Potensi EOR di Indonesia dapat ditemukan terutama di Kalimantan dan Sumatera, diantaranya termasuk cadangan minyak dengan teknologi injeksi uap di Duri, Riau, sumber CO2 alami di Kepulauan Natuna, reservoir minyak yang sudah menipis seperti di Sangatta dan Attaka dan CO2 dari pabrik gas alam cair di Bontang.
Pengalaman Indonesia dengan teknologi EOR menunjukkan bahwa produksi minyak dapat bertambah sekitar 8% hingga 16% dan penggunaan karbon dioksida berada dalam kisaran 5 hingga 10 juta kubik kaki per barel. Diperkirakan sekitar 38 hingga 152 juta ton CO2 dapat disimpan di dalam reservoir minyak yang semakin menipis di Kalimantan dan sekitar 265 hingga 531 juta barel minyak dapat ditangkap kembali (recover).
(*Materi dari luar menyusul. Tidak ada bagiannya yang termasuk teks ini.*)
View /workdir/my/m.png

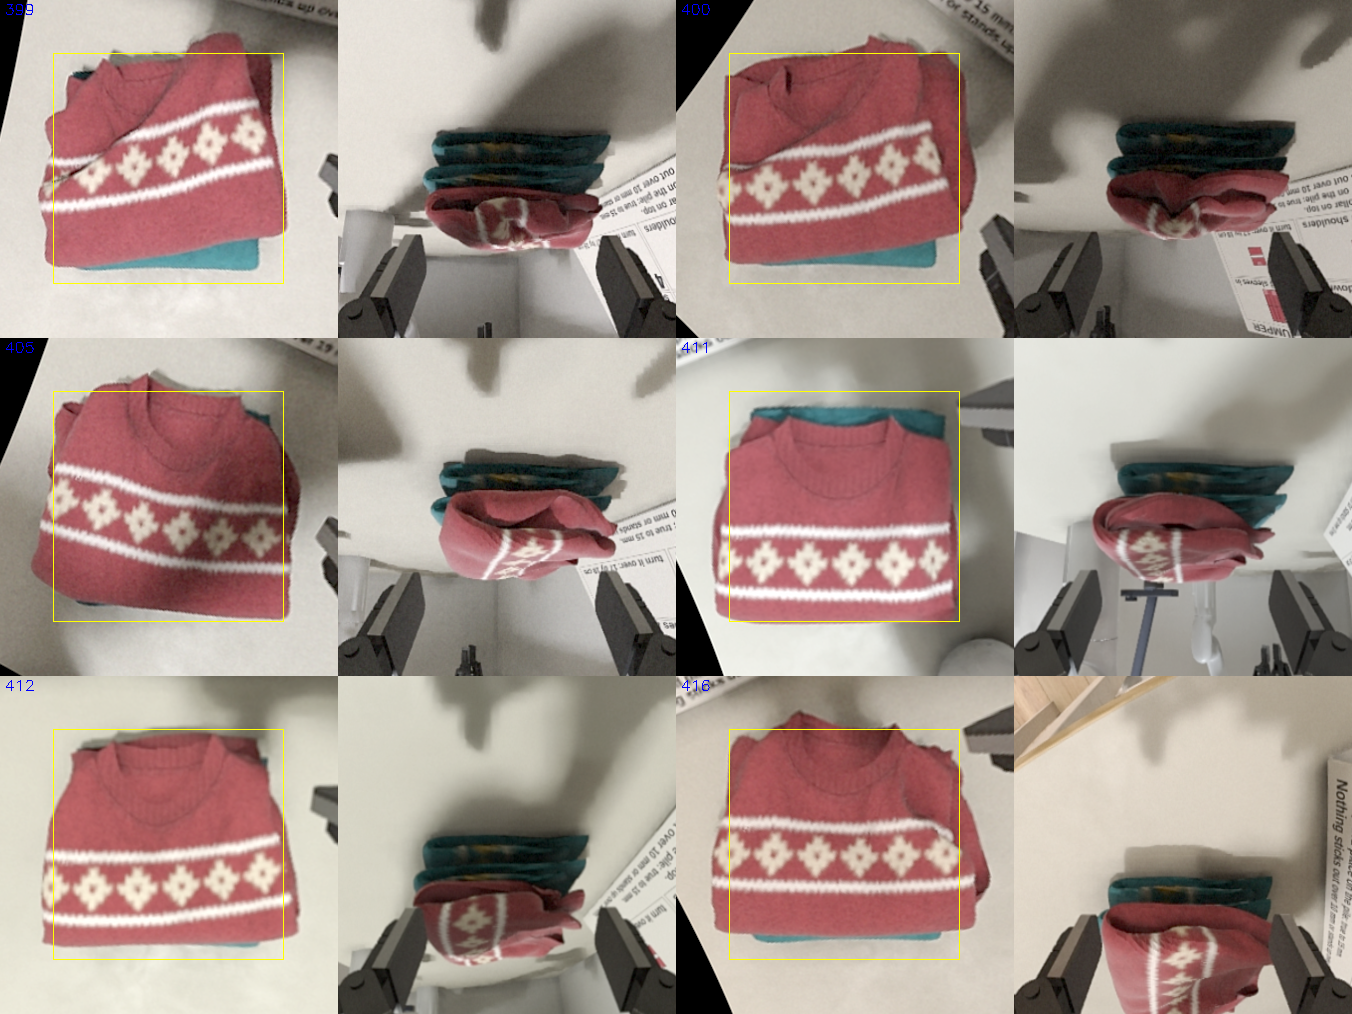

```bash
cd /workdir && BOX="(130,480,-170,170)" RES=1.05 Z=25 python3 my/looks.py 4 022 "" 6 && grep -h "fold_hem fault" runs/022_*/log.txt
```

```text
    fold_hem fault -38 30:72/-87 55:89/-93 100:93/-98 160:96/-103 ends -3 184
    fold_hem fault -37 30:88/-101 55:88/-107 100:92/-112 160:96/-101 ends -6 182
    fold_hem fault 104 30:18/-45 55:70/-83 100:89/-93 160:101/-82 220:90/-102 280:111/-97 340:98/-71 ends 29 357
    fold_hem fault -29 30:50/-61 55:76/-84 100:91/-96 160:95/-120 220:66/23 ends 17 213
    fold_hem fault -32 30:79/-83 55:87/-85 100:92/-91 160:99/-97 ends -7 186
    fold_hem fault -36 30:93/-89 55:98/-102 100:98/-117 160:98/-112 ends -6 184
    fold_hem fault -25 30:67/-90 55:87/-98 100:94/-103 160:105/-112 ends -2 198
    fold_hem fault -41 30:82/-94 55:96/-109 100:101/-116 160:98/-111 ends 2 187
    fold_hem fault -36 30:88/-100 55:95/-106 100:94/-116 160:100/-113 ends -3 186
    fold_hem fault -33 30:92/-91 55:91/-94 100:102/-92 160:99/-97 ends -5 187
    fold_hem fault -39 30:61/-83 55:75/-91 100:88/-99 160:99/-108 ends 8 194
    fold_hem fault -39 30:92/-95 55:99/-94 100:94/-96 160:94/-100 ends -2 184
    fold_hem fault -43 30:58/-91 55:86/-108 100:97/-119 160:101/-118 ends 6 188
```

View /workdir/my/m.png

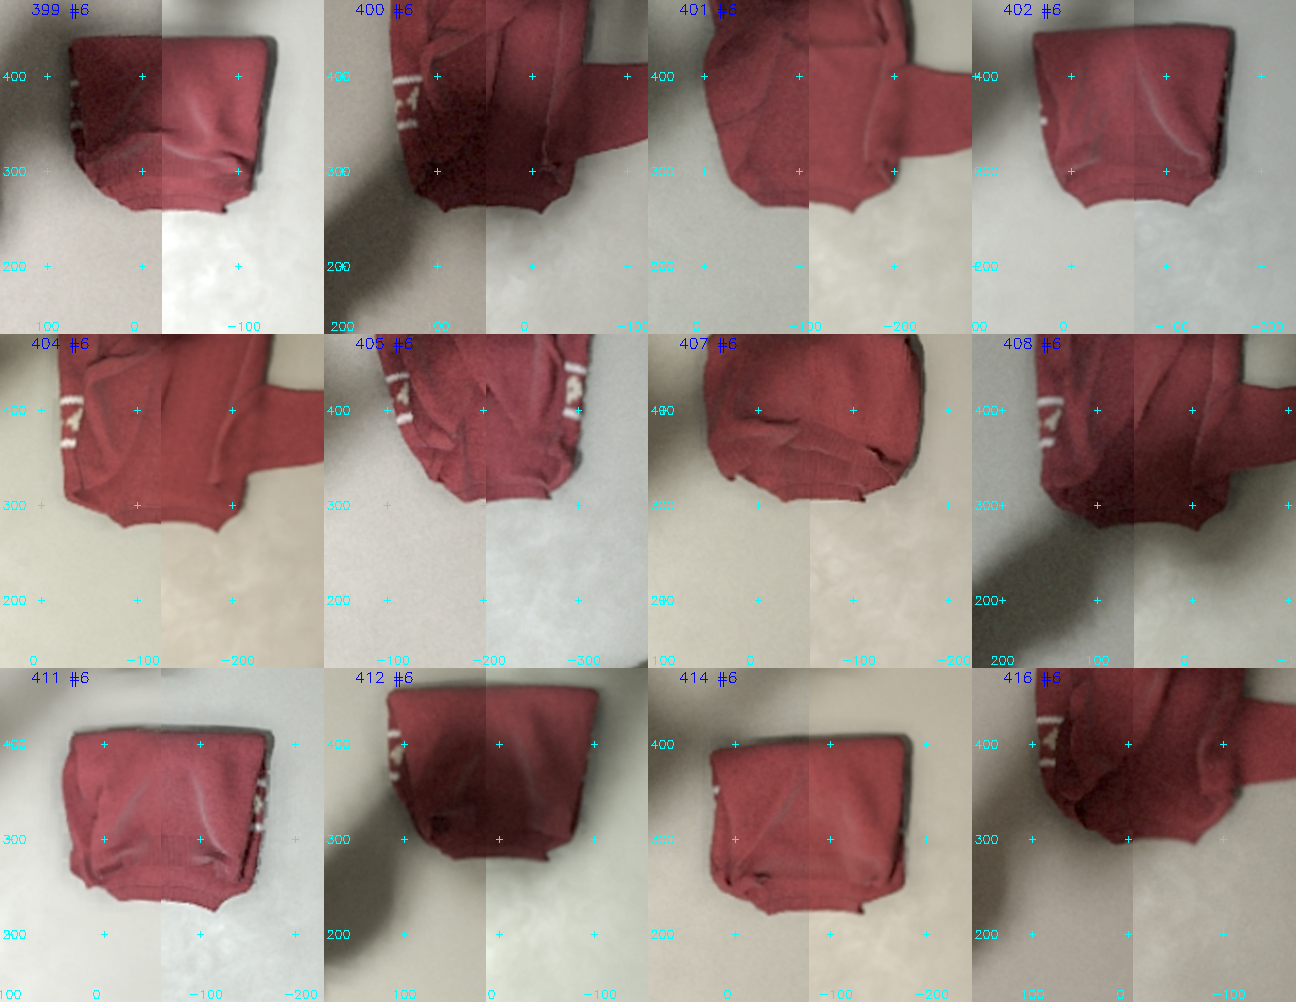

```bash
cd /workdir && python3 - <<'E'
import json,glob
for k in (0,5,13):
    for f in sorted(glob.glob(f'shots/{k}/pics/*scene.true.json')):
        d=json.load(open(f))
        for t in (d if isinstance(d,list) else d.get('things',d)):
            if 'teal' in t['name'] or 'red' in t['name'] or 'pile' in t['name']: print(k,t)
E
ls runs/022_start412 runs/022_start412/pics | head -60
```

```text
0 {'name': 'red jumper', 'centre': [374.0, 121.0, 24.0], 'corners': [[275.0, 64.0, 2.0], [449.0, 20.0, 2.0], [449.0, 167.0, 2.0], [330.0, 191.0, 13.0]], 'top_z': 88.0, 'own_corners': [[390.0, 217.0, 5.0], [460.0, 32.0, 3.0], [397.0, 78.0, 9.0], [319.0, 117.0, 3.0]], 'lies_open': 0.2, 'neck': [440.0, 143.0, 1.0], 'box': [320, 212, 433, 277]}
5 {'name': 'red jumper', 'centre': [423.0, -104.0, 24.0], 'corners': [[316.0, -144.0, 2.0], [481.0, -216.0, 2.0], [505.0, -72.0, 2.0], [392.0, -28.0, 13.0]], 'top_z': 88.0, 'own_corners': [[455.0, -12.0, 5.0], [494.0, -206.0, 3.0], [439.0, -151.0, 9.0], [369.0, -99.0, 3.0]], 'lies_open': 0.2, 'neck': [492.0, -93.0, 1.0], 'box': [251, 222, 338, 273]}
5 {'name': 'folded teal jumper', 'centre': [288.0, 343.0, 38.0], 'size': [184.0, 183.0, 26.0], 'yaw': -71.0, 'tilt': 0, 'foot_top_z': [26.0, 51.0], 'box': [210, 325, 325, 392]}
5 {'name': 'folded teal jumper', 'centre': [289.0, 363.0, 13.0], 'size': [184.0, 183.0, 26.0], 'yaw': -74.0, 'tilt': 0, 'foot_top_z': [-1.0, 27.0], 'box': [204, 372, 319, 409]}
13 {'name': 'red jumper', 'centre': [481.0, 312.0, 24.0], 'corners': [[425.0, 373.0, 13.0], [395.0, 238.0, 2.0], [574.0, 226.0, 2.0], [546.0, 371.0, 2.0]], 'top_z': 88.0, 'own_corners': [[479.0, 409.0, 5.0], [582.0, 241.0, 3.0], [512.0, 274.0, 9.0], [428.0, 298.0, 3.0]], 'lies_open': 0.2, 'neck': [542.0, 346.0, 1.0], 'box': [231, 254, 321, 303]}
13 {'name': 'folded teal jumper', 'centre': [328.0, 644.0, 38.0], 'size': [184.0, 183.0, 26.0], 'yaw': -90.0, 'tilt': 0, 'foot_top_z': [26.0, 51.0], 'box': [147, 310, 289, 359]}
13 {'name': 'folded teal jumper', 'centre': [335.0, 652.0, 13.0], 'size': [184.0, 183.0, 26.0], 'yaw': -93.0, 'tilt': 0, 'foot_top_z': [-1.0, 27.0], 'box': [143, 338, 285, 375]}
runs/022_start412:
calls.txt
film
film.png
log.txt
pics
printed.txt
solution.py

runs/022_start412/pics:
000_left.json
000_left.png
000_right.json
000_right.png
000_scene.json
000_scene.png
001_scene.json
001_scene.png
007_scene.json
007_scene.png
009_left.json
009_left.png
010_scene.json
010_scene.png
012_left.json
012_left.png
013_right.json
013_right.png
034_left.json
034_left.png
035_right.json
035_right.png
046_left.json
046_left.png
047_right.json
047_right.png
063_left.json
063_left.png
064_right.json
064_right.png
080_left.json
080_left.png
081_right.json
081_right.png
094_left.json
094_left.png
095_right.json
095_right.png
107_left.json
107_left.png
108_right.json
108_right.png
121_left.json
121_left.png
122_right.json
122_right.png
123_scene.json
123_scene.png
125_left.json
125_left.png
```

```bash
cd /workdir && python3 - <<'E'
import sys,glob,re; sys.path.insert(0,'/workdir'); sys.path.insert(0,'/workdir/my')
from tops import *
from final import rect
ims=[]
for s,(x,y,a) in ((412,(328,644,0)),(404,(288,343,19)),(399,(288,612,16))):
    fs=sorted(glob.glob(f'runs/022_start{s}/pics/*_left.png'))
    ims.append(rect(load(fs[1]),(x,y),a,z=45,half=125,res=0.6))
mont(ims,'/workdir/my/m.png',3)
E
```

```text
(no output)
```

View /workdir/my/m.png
Di Sumatera Selatan, sekitar 18 hingga 36 juta ton CO2 dapat disimpan di dalam reservoir minyak dan potensi minyak yang dapat ditangkap kembali adalah sekitar 84 hingga 167 barel. Biaya investasi yang diperlukan bervariasi dan tergantung pada banyak faktor. Biaya penurunan emisi CO2 diperkirakan berkisar antara 50 hingga 70 dollar Amerika per ton CO2.
Referensi:
BPPT dan KLH, “Indonesia’s Technology Needs Assessment for Climate Change”, Jakarta: Maret 2009.
Canadian Geographic Magazine, www.canadiangeographic.ca/magazine/jf08/indepth/weyburn.asp, diakses tanggal 2 Mei 2010.
The Massachusetts Institute of Technology (MIT), “The Future of Coal: Options for A Carbon-Constrained World”, 2007.
Situmeang, Hardiv H. Dr, “CCS – Financing Challenges and Opportunities: Investment Drivers, Incentives and Financing Options, The Role of Developing Countries”, Presentation at World Energy Council, London: 2008.
Wikipedia, “Carbon Capture and Storage”, http://en.wikipedia.org/wiki/Carbon_capture_and_storage, diakses tanggal 2 Mei 2010.
Vattenfall website, www.vattenfall.com, diakses tanggal 2 Mei 2010.